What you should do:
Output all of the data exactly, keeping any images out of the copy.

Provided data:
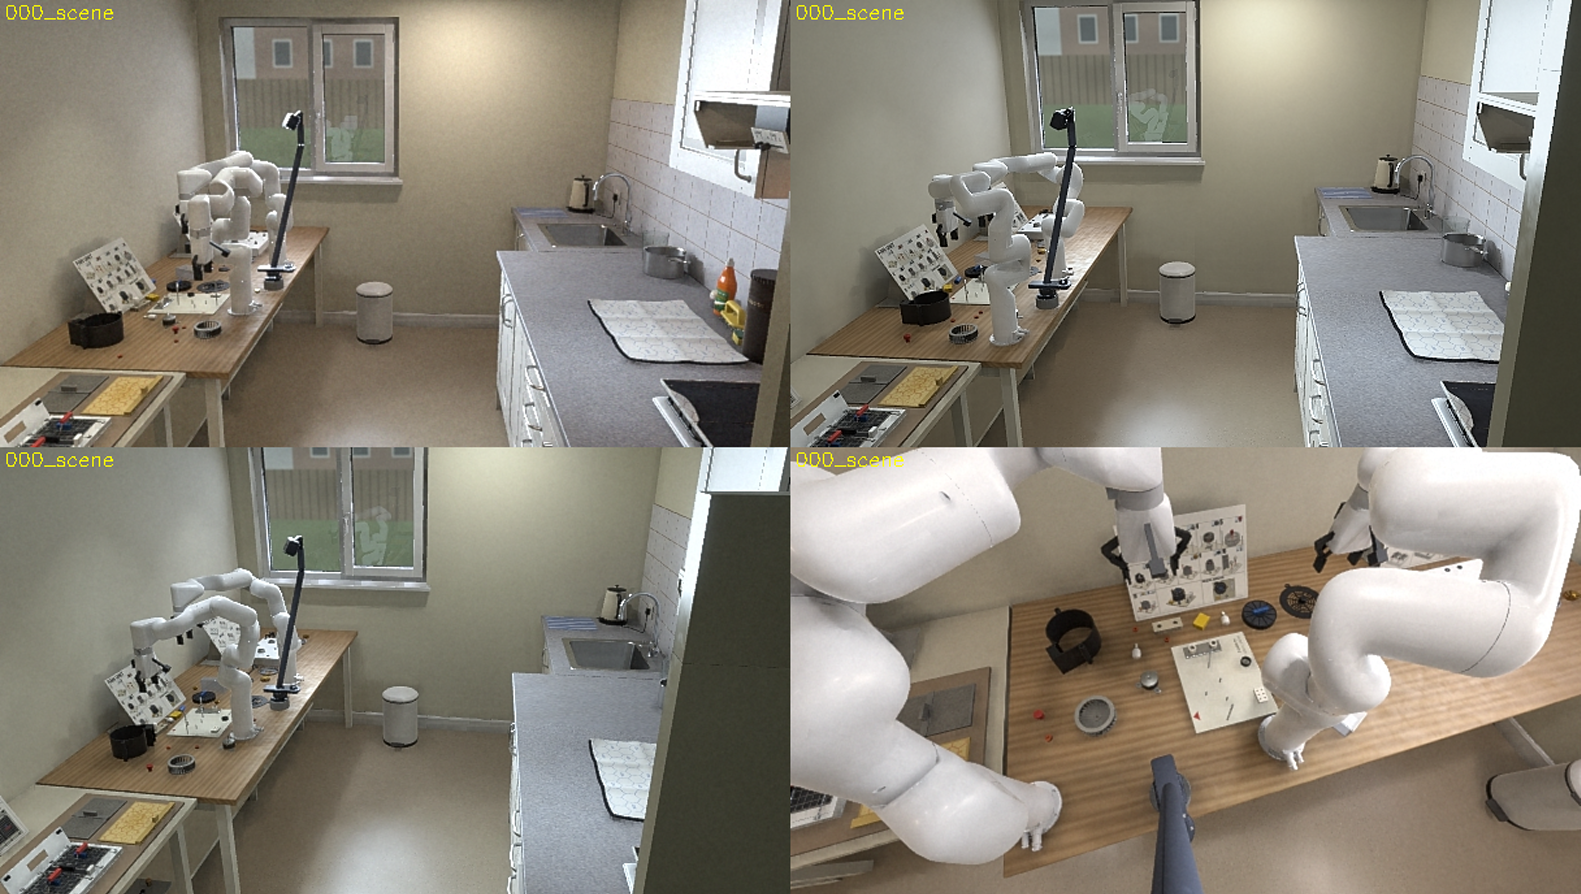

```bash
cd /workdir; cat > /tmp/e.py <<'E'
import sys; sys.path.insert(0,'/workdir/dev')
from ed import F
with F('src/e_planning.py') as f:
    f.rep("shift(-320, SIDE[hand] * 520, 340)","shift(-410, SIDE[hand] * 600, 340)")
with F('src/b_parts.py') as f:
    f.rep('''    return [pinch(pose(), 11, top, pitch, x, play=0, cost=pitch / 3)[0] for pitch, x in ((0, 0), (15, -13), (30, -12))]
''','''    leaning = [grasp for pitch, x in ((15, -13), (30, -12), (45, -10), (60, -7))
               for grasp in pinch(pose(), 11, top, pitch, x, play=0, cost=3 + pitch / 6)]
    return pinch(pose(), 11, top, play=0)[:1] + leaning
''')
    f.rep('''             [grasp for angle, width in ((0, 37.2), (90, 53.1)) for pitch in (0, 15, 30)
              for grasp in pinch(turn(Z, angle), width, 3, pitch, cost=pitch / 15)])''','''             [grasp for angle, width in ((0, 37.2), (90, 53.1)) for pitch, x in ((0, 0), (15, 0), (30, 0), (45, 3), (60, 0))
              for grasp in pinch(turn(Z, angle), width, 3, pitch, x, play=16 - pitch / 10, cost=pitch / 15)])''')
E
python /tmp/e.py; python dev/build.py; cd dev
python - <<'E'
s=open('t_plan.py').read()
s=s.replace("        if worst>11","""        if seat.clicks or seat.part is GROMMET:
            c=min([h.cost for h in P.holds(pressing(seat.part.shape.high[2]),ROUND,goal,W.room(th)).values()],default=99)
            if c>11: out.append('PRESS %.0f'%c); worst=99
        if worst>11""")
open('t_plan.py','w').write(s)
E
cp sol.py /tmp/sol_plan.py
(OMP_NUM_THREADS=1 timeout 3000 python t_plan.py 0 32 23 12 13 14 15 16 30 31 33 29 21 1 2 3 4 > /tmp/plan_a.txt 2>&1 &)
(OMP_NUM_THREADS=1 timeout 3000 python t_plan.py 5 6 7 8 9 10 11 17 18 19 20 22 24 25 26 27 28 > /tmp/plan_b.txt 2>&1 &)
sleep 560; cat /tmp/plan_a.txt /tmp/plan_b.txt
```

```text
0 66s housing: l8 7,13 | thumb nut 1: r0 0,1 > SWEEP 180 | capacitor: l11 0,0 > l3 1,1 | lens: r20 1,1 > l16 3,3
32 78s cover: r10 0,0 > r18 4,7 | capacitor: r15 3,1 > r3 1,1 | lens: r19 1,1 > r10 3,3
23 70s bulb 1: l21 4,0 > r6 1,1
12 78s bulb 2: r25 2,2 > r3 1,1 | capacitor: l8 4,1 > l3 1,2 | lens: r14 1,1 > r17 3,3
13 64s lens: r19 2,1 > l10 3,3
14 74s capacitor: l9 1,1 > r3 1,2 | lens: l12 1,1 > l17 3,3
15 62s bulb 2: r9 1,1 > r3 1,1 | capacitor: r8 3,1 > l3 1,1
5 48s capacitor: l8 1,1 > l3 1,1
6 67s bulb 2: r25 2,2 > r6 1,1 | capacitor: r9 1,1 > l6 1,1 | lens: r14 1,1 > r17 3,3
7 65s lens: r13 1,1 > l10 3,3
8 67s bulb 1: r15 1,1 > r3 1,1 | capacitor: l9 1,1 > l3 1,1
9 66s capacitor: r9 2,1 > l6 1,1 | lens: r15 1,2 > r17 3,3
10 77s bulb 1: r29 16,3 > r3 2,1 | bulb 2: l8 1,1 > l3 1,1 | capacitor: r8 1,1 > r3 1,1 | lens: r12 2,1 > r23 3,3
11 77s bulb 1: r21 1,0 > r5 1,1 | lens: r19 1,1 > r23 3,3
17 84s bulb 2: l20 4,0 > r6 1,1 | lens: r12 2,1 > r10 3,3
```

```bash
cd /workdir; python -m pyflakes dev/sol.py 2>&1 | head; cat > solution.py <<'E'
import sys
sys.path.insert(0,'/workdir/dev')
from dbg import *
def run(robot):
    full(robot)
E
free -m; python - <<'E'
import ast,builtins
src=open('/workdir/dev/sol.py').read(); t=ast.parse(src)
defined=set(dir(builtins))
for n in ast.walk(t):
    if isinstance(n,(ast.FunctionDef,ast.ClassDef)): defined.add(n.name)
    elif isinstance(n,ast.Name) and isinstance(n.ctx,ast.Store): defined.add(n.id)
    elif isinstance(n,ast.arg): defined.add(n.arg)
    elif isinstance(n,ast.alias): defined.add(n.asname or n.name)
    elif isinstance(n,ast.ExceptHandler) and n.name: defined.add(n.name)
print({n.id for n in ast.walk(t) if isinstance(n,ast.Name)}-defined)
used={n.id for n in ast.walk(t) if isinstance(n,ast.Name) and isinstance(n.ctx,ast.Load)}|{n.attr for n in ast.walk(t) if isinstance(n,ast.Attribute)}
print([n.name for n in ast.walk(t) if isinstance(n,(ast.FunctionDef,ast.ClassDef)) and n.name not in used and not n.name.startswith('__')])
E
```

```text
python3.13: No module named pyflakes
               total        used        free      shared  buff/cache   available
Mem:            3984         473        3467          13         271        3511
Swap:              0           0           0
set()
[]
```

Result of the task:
```bash
cd /workdir; cat > /tmp/e.py <<'E'
import sys; sys.path.insert(0,'/workdir/dev')
from ed import F
with F('src/e_planning.py') as f:
    f.rep("shift(-320, SIDE[hand] * 520, 340)","shift(-410, SIDE[hand] * 600, 340)")
with F('src/b_parts.py') as f:
    f.rep('''    return [pinch(pose(), 11, top, pitch, x, play=0, cost=pitch / 3)[0] for pitch, x in ((0, 0), (15, -13), (30, -12))]
''','''    leaning = [grasp for pitch, x in ((15, -13), (30, -12), (45, -10), (60, -7))
               for grasp in pinch(pose(), 11, top, pitch, x, play=0, cost=3 + pitch / 6)]
    return pinch(pose(), 11, top, play=0)[:1] + leaning
''')
    f.rep('''             [grasp for angle, width in ((0, 37.2), (90, 53.1)) for pitch in (0, 15, 30)
              for grasp in pinch(turn(Z, angle), width, 3, pitch, cost=pitch / 15)])''','''             [grasp for angle, width in ((0, 37.2), (90, 53.1)) for pitch, x in ((0, 0), (15, 0), (30, 0), (45, 3), (60, 0))
              for grasp in pinch(turn(Z, angle), width, 3, pitch, x, play=16 - pitch / 10, cost=pitch / 15)])''')
E
python /tmp/e.py; python dev/build.py; cd dev
python - <<'E'
s=open('t_plan.py').read()
s=s.replace("        if worst>11","""        if seat.clicks or seat.part is GROMMET:
            c=min([h.cost for h in P.holds(pressing(seat.part.shape.high[2]),ROUND,goal,W.room(th)).values()],default=99)
            if c>11: out.append('PRESS %.0f'%c); worst=99
        if worst>11""")
open('t_plan.py','w').write(s)
E
cp sol.py /tmp/sol_plan.py
(OMP_NUM_THREADS=1 timeout 3000 python t_plan.py 0 32 23 12 13 14 15 16 30 31 33 29 21 1 2 3 4 > /tmp/plan_a.txt 2>&1 &)
(OMP_NUM_THREADS=1 timeout 3000 python t_plan.py 5 6 7 8 9 10 11 17 18 19 20 22 24 25 26 27 28 > /tmp/plan_b.txt 2>&1 &)
sleep 560; cat /tmp/plan_a.txt /tmp/plan_b.txt
```

```text
0 66s housing: l8 7,13 | thumb nut 1: r0 0,1 > SWEEP 180 | capacitor: l11 0,0 > l3 1,1 | lens: r20 1,1 > l16 3,3
32 78s cover: r10 0,0 > r18 4,7 | capacitor: r15 3,1 > r3 1,1 | lens: r19 1,1 > r10 3,3
23 70s bulb 1: l21 4,0 > r6 1,1
12 78s bulb 2: r25 2,2 > r3 1,1 | capacitor: l8 4,1 > l3 1,2 | lens: r14 1,1 > r17 3,3
13 64s lens: r19 2,1 > l10 3,3
14 74s capacitor: l9 1,1 > r3 1,2 | lens: l12 1,1 > l17 3,3
15 62s bulb 2: r9 1,1 > r3 1,1 | capacitor: r8 3,1 > l3 1,1
5 48s capacitor: l8 1,1 > l3 1,1
6 67s bulb 2: r25 2,2 > r6 1,1 | capacitor: r9 1,1 > l6 1,1 | lens: r14 1,1 > r17 3,3
7 65s lens: r13 1,1 > l10 3,3
8 67s bulb 1: r15 1,1 > r3 1,1 | capacitor: l9 1,1 > l3 1,1
9 66s capacitor: r9 2,1 > l6 1,1 | lens: r15 1,2 > r17 3,3
10 77s bulb 1: r29 16,3 > r3 2,1 | bulb 2: l8 1,1 > l3 1,1 | capacitor: r8 1,1 > r3 1,1 | lens: r12 2,1 > r23 3,3
11 77s bulb 1: r21 1,0 > r5 1,1 | lens: r19 1,1 > r23 3,3
17 84s bulb 2: l20 4,0 > r6 1,1 | lens: r12 2,1 > r10 3,3
```

```bash
cd /workdir; python -m pyflakes dev/sol.py 2>&1 | head; cat > solution.py <<'E'
import sys
sys.path.insert(0,'/workdir/dev')
from dbg import *
def run(robot):
    full(robot)
E
free -m; python - <<'E'
import ast,builtins
src=open('/workdir/dev/sol.py').read(); t=ast.parse(src)
defined=set(dir(builtins))
for n in ast.walk(t):
    if isinstance(n,(ast.FunctionDef,ast.ClassDef)): defined.add(n.name)
    elif isinstance(n,ast.Name) and isinstance(n.ctx,ast.Store): defined.add(n.id)
    elif isinstance(n,ast.arg): defined.add(n.arg)
    elif isinstance(n,ast.alias): defined.add(n.asname or n.name)
    elif isinstance(n,ast.ExceptHandler) and n.name: defined.add(n.name)
print({n.id for n in ast.walk(t) if isinstance(n,ast.Name)}-defined)
used={n.id for n in ast.walk(t) if isinstance(n,ast.Name) and isinstance(n.ctx,ast.Load)}|{n.attr for n in ast.walk(t) if isinstance(n,ast.Attribute)}
print([n.name for n in ast.walk(t) if isinstance(n,(ast.FunctionDef,ast.ClassDef)) and n.name not in used and not n.name.startswith('__')])
E
```

```text
python3.13: No module named pyflakes
               total        used        free      shared  buff/cache   available
Mem:            3984         473        3467          13         271        3511
Swap:              0           0           0
set()
[]
```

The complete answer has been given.